Minsk is exactly what you'd imagine a large Soviet city to be. Rebuilt after essentially being razed during World War II, it is a picturesque city of broad avenues and grand Stalin-era architecture. It is clean. It is orderly. The people are generally friendly and the prices are cheap. More surprisingly, despite its perceived isolation from Europe, it is strangely cosmopolitan, from the Turks populating its top nightclub to the Italian chefs at its top restaurants. Despite that feeling that not much has changed since the fall of the U.S.S.R., there was also a certain modernity to the place.

There aren't a lot of sights to see in the city aside from walking down the aforementioned avenues and enjoying the view, so most of the rest of our time was spent eating great meals or sampling the city's somewhat-entertaining nightlife. In that way, it was much a 48-hour endurance test, but a fun one at that.

Ibiza 2010

September 29th, 2010

The second half of September could mean only one thing — time to head back to Ibiza for the annual pilgrimage.
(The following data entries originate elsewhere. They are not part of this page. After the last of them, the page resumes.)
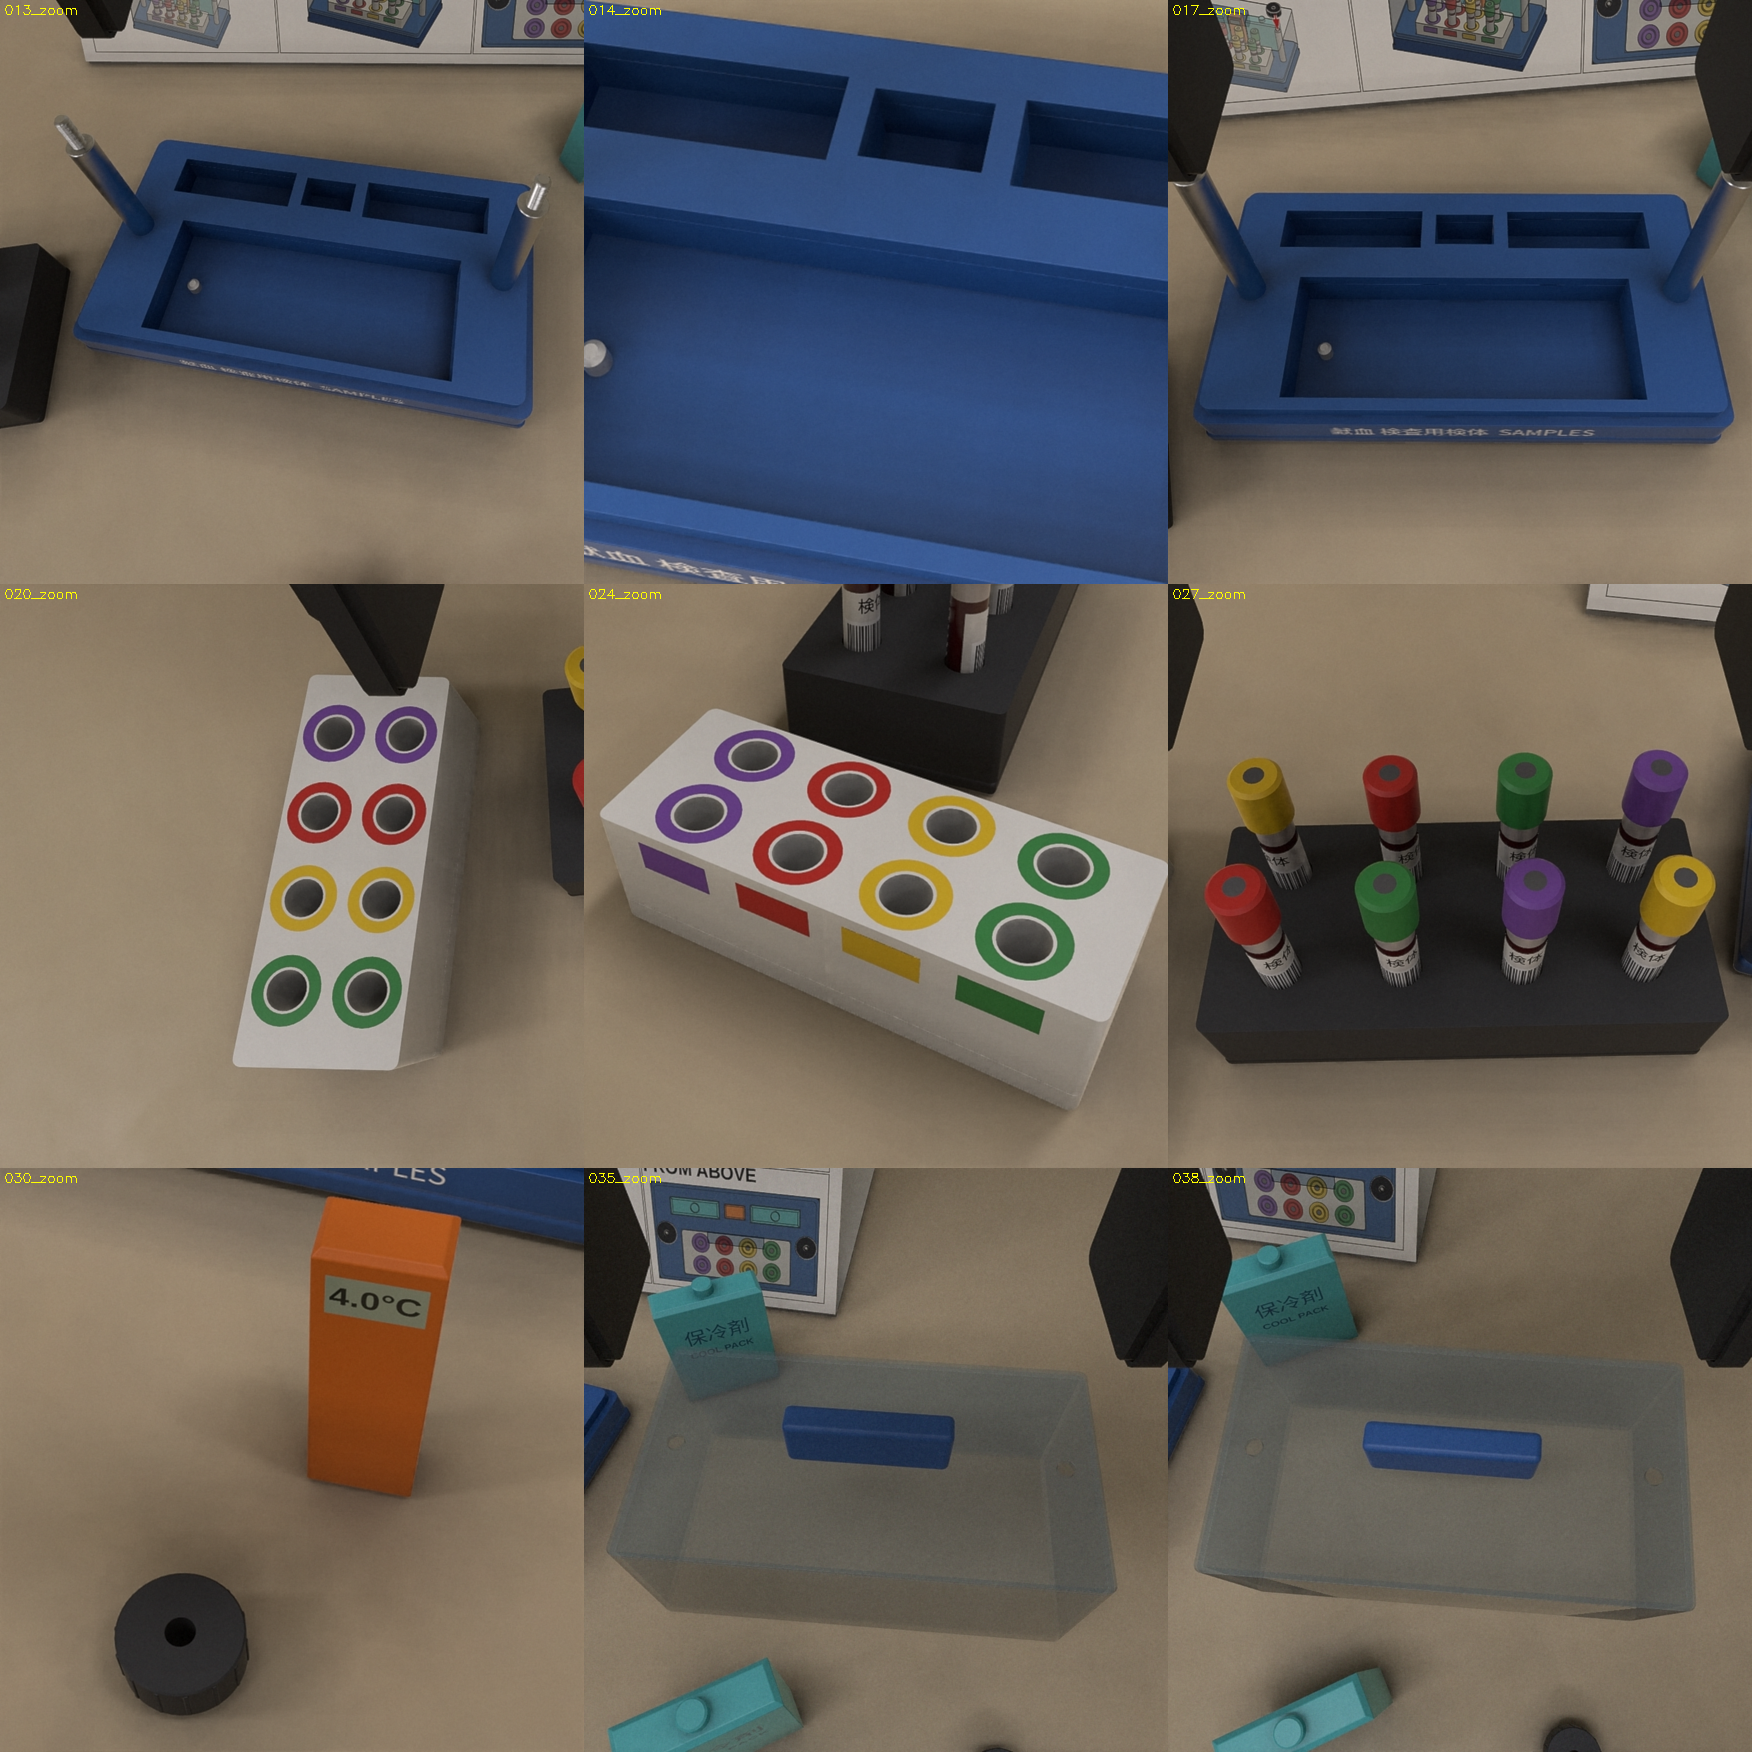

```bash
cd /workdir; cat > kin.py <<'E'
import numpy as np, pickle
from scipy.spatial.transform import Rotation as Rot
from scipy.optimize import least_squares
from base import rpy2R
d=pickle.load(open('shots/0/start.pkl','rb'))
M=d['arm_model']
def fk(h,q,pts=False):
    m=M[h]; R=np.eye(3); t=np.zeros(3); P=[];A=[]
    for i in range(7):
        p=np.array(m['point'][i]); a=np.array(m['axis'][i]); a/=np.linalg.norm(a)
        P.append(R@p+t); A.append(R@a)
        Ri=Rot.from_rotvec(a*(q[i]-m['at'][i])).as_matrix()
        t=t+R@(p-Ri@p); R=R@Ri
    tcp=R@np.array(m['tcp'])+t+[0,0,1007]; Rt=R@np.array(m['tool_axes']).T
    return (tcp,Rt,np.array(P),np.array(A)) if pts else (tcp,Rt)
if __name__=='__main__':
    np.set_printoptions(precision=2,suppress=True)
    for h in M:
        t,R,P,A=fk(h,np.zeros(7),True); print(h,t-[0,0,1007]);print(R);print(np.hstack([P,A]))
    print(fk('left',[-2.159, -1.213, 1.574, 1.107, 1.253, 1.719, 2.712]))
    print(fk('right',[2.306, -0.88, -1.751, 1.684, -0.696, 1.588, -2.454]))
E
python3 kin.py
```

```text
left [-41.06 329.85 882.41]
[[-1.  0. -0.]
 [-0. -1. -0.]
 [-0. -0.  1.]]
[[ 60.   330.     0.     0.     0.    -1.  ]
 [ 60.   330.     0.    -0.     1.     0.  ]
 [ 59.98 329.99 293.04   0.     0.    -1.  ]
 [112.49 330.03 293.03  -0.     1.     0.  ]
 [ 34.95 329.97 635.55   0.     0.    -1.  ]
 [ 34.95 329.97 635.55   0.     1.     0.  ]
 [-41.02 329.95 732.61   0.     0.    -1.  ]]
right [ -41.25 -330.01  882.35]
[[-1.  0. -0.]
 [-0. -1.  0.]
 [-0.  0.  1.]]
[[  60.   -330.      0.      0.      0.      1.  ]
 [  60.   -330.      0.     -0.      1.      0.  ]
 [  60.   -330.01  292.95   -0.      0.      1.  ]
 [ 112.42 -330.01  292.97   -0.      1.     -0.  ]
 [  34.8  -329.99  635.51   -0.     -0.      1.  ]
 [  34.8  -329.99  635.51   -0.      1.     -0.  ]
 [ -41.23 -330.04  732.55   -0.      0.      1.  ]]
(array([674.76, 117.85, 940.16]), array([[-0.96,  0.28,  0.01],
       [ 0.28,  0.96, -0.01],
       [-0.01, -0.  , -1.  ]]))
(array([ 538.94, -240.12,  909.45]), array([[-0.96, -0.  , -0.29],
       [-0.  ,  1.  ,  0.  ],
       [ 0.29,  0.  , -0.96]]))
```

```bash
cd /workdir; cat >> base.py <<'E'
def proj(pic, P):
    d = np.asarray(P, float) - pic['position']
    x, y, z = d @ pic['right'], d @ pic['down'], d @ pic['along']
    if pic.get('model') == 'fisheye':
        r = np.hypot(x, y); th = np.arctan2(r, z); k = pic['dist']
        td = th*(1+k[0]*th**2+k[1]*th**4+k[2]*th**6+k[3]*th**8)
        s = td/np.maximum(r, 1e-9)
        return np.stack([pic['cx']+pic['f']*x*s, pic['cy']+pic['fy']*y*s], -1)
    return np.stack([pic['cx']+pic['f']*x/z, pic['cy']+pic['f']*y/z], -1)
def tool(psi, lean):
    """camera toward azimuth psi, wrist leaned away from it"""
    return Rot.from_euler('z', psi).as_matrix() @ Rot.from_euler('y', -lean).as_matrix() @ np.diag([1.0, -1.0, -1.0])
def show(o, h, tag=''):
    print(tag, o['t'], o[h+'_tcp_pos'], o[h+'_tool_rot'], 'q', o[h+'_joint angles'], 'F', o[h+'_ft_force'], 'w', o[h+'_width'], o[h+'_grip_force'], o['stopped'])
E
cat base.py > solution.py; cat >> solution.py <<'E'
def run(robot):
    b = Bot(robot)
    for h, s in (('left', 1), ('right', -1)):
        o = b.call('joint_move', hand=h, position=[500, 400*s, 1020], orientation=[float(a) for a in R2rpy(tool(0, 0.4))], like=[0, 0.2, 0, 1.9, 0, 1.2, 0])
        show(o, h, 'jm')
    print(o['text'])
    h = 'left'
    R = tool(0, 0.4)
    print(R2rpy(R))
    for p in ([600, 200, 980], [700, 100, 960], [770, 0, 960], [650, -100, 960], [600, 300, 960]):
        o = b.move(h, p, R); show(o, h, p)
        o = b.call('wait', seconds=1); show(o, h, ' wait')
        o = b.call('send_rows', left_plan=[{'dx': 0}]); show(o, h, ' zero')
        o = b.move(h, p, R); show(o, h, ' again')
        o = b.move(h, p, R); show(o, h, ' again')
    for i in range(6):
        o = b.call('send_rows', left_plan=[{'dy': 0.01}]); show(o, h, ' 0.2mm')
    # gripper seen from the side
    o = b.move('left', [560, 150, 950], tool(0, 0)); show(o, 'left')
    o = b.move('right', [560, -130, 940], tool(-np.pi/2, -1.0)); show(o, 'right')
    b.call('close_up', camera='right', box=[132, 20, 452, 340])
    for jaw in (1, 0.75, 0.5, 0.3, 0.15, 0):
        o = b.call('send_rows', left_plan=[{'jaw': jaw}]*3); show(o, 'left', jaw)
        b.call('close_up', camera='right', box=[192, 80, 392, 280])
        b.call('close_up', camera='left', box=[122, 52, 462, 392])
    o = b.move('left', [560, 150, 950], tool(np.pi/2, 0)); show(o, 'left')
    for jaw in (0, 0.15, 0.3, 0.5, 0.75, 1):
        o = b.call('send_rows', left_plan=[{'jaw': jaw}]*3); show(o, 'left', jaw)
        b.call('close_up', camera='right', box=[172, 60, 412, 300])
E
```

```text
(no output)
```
We arrived on September 18 with a serious plan in hand, involving 10 days and 11 nights with a well-balanced combination of beach visits, culinary destinations and evening entertainment. The result was one of my most packed but enjoyable visits to the island yet.

Highlights included seeing several friends who are either resident in Ibiza or were visiting from all over the place — the U.K., Switzerland, Japan and elsewhere. We made a one-day voyage to the neighboring island of Formentera and tooled around on a scooter from one end to the other. We also dined at everything from a fish shack to a Michelin-starred garden restaurant.

One of the more interesting culinary experiences had to be our lunch at Cala Mastella. The restaurant there is famous for once having turned away the King of Spain for not having a reservation! You have to reserve a spot at least a day in advance. There is one seating per day, at 2:30. In the back of the half-covered, half-open air room is a big pot in which the proprietors make traditional Ibizan fish stew (bullit de peix), purportedly with fish caught by the owner that morning. That's followed by a serving of rice cooked in the leftover broth from the stew. Delicious.

Overall, we visited 7 beaches and toured one new village (plus 4 villages on Formentera), had a top notch meal every night, and I managed to make it to about 12 different parties. Regarding the latter, house music made a triumphant return to the scene this year after years of techno dominance, but the house in fashion was a deeper, darker, almost underground style which I really enjoyed listening too. Also, the trend towards more outdoor events took hold and while there was a bit of oversaturation (such that some events were poorly attended) it is a welcome trend.

I'm already looking forward to next year and making plans to visit more locations and also complete my set of the island's Michelin-starred restaurants. It is amazing to me that after 10 years there are still plenty of new things left to see  on this little island.

London — Football, Carnival and Muse

September 15th, 2010

I was in London for a couple of weeks in August/September and in-between work commitments, meetings, and various outings with friends, I had time to take in quite a few events of interest. Among them were the Chelsea matches at home against Stoke City and away against West Ham. Both matches were victories, I am glad to say.

Notting Hill Carnival
I arrived in town on England's traditional end-of-August bank holiday weekend when there are parties and festivals galore. One of them is the Notting Hill Carnival, when that whole section of the city is blocked off from traffic and thousands and thousands (if not millions!) of people take to the streets to enjoy food, music, dancing and revelry.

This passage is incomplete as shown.